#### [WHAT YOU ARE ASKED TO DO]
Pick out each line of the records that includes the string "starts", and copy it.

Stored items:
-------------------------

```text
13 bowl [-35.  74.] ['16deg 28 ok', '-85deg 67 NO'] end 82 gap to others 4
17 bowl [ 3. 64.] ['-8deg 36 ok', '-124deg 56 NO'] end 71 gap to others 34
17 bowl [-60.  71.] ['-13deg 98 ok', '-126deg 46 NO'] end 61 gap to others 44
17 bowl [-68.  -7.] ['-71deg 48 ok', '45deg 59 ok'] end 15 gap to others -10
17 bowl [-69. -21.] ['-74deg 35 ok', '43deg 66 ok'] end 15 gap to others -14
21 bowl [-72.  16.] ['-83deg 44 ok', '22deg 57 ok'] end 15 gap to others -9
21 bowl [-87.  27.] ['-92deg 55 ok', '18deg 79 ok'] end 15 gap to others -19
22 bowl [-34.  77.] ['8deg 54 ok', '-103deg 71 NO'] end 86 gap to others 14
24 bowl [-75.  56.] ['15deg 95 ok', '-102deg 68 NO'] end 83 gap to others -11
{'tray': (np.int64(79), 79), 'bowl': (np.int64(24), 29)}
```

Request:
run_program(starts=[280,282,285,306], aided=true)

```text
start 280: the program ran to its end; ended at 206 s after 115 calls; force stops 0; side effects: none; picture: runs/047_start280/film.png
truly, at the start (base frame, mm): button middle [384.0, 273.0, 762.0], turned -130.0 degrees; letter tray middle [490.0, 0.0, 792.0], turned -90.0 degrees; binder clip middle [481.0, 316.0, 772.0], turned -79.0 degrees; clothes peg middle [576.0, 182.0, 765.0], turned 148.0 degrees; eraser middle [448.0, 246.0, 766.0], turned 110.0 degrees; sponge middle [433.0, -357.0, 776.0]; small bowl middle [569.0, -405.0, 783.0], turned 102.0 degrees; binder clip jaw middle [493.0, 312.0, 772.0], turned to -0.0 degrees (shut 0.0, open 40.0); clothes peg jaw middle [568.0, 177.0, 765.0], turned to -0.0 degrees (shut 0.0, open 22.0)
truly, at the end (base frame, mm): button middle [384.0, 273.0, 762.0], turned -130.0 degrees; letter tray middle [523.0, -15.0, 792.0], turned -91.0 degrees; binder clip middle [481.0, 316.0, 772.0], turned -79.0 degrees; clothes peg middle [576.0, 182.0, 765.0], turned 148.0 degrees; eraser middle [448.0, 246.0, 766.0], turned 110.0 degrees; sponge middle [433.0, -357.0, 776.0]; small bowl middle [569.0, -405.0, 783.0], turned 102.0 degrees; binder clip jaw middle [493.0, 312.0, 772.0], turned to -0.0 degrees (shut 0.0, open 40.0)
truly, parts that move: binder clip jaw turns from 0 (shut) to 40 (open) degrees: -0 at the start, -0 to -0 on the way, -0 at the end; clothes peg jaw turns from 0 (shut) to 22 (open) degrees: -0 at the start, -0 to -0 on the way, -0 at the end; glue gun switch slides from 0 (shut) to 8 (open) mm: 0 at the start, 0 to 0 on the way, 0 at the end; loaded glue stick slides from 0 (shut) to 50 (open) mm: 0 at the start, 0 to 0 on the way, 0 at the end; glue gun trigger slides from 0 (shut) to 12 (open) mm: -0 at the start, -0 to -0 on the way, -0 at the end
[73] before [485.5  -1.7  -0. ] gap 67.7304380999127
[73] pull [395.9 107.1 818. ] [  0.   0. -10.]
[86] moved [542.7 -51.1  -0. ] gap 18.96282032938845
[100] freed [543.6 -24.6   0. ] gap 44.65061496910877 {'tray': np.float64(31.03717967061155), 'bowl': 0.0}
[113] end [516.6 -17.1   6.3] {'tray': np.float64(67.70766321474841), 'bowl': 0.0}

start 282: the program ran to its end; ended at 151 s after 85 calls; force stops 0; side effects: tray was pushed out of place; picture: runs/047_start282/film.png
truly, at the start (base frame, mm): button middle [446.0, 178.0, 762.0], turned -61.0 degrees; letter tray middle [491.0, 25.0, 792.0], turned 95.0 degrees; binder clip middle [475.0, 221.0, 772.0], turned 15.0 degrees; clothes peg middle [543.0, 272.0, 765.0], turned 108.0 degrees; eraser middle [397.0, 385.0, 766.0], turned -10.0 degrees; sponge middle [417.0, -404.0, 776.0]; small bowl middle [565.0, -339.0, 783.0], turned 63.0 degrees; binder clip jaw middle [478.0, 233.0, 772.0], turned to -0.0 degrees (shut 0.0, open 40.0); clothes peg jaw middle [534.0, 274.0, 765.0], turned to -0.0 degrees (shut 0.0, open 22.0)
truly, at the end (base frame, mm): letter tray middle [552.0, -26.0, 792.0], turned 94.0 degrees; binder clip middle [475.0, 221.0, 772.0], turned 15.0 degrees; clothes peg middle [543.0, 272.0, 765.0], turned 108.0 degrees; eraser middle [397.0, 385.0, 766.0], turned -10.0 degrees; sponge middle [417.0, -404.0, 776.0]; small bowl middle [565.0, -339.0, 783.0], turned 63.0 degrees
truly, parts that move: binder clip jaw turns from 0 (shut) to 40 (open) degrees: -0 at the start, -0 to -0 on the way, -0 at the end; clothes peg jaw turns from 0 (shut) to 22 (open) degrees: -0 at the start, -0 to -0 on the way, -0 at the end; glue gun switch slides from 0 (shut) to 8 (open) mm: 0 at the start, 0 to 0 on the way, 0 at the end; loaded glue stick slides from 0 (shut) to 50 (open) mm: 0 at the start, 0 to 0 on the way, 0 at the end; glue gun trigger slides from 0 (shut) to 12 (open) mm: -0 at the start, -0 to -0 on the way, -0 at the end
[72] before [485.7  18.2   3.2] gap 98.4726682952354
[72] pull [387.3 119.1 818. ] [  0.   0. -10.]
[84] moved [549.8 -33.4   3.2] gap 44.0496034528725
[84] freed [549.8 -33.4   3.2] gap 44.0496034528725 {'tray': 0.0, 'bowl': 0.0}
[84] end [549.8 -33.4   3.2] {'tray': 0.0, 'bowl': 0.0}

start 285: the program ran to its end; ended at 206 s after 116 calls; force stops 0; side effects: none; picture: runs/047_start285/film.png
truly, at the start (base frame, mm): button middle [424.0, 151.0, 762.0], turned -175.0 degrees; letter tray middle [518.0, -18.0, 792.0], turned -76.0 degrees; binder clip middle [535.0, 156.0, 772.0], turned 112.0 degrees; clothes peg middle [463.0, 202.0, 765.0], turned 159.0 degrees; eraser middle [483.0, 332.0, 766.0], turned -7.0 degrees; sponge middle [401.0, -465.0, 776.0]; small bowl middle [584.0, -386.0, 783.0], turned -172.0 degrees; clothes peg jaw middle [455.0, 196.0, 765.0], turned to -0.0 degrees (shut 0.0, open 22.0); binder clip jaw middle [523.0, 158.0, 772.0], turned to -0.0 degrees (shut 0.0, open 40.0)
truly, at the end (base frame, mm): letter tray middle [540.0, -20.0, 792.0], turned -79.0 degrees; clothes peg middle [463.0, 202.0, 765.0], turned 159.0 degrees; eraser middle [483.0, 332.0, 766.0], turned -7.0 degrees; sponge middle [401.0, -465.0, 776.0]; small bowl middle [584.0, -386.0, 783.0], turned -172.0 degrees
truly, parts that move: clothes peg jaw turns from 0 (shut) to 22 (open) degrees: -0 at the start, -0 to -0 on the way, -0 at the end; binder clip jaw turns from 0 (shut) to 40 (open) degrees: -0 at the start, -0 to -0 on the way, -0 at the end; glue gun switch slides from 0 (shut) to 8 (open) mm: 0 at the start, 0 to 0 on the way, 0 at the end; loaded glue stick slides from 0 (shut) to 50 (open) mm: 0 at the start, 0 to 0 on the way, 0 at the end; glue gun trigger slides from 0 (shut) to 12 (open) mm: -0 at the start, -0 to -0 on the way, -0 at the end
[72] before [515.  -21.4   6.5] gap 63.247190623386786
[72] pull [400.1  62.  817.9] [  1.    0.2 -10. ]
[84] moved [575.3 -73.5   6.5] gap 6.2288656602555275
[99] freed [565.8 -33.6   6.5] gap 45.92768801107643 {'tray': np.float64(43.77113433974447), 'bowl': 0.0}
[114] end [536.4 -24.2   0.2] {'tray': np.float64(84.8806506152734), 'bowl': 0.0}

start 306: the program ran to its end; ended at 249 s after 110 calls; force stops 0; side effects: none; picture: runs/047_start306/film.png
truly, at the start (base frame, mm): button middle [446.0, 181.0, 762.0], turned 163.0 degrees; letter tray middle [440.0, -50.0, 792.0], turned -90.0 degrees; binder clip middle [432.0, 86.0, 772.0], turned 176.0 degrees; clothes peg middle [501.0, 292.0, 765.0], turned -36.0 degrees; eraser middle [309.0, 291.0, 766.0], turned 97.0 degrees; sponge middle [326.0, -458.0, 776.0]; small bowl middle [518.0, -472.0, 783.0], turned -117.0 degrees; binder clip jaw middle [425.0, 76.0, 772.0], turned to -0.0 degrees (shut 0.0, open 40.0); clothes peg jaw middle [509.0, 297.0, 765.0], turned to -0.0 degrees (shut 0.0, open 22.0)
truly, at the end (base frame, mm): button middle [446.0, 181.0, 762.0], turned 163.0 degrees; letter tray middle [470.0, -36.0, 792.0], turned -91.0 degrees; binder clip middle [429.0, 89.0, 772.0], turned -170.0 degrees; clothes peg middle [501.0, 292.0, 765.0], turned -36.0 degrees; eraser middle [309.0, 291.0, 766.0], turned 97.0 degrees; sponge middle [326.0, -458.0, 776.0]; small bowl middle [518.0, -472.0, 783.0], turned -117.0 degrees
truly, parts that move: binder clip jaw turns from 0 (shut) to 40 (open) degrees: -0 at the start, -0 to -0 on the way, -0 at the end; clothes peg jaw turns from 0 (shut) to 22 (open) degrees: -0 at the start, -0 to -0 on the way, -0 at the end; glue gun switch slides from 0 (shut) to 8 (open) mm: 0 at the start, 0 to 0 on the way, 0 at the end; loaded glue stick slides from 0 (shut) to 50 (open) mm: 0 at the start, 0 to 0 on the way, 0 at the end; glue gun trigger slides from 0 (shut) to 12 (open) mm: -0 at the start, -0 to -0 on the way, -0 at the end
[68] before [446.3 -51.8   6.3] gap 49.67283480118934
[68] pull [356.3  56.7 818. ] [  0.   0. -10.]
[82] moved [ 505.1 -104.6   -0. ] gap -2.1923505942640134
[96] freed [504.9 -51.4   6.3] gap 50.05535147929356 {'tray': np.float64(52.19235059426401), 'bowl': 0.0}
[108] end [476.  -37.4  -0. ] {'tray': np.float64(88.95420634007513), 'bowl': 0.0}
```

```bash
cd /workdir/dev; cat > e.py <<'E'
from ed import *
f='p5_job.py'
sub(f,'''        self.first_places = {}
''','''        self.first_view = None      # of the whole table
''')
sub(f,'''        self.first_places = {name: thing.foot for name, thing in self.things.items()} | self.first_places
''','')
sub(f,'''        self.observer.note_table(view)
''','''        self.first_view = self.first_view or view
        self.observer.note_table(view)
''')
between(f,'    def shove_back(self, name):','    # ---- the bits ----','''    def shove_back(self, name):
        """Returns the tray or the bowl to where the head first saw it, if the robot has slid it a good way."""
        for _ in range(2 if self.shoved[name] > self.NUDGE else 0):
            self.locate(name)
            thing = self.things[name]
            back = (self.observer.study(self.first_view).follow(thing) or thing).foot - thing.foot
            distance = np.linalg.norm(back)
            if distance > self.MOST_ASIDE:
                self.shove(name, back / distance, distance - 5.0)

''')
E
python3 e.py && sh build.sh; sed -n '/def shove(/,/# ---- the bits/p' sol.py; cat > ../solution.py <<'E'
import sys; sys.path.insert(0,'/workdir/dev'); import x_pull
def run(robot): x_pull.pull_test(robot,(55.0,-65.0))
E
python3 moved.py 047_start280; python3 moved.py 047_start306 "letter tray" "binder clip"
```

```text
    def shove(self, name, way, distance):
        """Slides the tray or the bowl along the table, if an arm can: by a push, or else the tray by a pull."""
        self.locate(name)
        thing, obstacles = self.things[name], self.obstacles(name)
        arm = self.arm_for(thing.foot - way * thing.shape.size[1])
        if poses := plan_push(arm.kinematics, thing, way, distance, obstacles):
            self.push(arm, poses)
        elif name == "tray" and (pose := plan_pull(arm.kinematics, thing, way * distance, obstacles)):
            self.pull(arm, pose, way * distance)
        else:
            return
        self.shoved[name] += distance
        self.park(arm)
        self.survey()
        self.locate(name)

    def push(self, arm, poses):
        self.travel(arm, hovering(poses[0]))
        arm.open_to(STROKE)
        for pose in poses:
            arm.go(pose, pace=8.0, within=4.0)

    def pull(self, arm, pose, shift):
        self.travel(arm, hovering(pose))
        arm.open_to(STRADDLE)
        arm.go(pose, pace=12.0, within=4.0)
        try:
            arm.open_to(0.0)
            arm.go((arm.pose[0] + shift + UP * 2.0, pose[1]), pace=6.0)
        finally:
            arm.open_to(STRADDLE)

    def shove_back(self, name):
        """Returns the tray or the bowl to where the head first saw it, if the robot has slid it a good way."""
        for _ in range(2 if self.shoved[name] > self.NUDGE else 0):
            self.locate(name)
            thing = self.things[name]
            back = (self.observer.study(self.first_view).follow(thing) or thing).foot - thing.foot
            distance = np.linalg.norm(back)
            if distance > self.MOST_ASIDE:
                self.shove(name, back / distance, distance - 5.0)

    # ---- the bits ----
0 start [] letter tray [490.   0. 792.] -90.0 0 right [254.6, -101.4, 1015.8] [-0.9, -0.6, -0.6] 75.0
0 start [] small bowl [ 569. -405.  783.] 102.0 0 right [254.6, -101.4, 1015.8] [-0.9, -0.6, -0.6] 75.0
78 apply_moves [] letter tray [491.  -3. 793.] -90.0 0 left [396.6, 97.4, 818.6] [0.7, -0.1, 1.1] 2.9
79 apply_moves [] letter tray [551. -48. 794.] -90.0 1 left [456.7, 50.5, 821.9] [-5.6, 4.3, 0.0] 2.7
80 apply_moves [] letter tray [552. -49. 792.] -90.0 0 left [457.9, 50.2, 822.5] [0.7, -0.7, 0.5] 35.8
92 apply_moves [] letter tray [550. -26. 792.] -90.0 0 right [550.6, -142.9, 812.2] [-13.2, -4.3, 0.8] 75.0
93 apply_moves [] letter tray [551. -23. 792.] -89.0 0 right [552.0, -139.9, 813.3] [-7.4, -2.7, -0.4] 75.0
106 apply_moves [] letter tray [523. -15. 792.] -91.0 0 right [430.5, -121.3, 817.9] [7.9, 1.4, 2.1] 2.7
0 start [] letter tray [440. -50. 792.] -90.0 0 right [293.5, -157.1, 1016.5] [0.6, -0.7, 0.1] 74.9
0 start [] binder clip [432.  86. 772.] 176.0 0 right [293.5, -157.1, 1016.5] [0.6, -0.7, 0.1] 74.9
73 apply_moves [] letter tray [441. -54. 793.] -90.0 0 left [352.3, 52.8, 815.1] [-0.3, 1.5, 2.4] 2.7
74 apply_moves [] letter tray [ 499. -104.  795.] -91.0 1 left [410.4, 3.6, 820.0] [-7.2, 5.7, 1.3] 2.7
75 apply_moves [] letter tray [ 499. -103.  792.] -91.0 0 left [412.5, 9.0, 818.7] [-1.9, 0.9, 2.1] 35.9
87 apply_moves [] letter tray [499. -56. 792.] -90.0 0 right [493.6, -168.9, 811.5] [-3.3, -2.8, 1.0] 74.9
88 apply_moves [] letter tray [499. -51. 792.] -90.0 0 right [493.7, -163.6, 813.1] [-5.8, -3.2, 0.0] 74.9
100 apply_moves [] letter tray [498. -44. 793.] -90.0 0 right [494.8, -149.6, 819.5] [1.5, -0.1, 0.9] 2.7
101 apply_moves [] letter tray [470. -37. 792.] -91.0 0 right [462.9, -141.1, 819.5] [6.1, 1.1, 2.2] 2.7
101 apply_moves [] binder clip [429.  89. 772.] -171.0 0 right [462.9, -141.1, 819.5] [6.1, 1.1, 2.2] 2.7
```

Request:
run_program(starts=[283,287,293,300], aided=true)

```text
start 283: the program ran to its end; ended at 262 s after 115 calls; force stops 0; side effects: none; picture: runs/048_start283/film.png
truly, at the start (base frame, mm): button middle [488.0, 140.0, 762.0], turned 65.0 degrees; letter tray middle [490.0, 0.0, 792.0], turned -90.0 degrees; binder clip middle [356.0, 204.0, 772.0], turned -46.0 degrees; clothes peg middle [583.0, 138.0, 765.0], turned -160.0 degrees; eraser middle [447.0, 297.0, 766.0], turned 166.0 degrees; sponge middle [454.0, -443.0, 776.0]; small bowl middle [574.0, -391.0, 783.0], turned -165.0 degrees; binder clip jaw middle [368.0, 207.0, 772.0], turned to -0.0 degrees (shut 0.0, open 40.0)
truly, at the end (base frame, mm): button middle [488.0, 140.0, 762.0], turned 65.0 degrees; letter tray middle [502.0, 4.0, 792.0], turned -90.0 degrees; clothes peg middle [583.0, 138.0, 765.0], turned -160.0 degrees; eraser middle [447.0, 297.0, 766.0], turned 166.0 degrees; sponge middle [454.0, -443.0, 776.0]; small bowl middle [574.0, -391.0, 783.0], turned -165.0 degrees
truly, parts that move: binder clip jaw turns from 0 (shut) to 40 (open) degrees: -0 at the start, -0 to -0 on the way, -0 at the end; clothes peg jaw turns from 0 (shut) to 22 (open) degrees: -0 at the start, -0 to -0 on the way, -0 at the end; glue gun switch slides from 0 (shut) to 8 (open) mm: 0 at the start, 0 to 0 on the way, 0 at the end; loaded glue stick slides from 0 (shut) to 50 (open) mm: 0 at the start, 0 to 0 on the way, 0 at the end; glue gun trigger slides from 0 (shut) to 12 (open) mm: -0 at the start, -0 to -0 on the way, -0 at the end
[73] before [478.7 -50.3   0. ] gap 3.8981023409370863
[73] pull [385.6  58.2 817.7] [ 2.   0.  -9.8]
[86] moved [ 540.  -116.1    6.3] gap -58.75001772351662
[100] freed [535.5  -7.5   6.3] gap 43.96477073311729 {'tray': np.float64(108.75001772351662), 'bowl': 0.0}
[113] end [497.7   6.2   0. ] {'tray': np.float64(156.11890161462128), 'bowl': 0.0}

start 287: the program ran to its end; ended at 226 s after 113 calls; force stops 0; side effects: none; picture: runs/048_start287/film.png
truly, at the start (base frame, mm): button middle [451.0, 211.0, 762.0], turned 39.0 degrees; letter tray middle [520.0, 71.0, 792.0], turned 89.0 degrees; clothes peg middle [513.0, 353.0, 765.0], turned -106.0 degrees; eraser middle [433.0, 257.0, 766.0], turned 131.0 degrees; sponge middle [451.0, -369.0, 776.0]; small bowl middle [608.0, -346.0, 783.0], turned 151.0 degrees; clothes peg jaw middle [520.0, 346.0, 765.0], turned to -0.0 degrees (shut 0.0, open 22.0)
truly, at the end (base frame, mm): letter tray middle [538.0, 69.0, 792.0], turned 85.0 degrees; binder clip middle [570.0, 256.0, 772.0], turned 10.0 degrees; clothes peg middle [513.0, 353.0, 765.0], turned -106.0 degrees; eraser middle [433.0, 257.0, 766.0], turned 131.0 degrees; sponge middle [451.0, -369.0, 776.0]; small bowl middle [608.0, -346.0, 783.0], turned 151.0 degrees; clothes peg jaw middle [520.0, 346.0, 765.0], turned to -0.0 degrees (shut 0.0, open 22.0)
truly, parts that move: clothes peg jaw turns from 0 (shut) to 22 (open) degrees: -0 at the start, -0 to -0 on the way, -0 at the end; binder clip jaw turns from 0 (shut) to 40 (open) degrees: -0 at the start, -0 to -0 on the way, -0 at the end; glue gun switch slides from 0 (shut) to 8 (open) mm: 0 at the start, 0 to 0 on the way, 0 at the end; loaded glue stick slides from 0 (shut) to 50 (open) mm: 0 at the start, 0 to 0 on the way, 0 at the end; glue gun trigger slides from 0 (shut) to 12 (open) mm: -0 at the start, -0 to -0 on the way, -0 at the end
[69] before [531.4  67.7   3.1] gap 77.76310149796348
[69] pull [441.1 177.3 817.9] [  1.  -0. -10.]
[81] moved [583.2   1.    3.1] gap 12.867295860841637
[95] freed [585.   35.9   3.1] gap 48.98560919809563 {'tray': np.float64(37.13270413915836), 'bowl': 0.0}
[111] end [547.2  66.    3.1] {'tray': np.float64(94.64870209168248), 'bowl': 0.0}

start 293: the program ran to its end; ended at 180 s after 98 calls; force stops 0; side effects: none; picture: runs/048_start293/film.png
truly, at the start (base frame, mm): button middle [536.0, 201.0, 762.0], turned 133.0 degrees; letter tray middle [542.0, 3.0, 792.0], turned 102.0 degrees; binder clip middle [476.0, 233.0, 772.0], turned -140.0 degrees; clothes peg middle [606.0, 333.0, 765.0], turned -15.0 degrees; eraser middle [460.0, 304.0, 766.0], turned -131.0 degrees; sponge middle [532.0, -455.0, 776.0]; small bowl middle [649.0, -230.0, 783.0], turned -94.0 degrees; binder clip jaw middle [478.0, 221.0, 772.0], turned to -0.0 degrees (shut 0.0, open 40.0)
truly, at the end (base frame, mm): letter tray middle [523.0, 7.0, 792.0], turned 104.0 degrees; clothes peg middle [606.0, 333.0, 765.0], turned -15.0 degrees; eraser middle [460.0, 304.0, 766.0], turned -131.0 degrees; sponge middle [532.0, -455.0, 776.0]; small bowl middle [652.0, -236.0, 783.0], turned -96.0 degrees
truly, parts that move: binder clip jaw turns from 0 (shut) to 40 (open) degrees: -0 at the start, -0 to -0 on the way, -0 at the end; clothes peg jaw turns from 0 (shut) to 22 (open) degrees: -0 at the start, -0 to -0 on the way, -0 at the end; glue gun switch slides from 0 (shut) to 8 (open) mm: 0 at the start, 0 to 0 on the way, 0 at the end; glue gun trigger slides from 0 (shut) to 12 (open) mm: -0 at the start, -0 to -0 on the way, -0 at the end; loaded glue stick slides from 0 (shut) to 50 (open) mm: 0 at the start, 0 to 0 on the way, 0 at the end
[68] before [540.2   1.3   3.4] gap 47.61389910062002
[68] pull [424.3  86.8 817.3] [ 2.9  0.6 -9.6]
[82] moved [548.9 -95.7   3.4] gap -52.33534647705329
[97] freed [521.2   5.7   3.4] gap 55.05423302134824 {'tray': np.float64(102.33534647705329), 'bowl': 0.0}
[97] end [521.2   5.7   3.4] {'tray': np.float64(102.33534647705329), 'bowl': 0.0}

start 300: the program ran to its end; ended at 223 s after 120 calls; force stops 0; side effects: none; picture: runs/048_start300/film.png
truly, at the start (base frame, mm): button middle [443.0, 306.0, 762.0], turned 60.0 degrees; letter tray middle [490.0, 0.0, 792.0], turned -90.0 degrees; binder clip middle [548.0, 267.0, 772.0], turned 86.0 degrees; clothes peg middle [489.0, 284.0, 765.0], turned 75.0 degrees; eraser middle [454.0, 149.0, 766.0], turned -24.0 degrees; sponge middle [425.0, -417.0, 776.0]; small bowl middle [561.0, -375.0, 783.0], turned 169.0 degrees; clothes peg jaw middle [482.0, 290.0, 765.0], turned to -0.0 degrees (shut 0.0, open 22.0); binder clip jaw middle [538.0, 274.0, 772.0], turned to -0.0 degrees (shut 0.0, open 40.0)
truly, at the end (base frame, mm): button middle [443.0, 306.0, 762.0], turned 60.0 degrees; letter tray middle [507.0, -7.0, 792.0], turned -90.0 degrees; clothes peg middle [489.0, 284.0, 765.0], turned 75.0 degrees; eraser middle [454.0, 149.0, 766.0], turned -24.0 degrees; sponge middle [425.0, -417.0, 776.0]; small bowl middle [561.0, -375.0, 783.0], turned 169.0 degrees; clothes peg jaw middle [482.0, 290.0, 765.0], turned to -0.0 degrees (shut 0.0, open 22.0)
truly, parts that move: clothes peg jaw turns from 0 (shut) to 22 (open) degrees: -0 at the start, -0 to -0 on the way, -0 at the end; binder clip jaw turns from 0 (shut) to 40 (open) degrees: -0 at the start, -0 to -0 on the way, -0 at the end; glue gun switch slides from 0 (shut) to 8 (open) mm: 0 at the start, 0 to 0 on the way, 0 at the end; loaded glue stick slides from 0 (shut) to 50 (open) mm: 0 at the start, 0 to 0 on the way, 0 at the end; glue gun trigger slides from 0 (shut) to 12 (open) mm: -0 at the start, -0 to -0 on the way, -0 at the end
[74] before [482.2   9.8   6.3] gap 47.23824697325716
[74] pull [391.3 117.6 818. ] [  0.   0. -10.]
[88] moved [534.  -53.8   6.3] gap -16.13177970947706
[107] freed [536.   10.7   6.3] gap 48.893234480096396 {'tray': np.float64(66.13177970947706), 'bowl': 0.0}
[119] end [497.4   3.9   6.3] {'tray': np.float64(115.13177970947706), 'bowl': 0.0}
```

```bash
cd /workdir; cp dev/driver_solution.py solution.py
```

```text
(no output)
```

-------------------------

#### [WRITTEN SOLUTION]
run_program(starts=[280,282,285,306], aided=true)
run_program(starts=[283,287,293,300], aided=true)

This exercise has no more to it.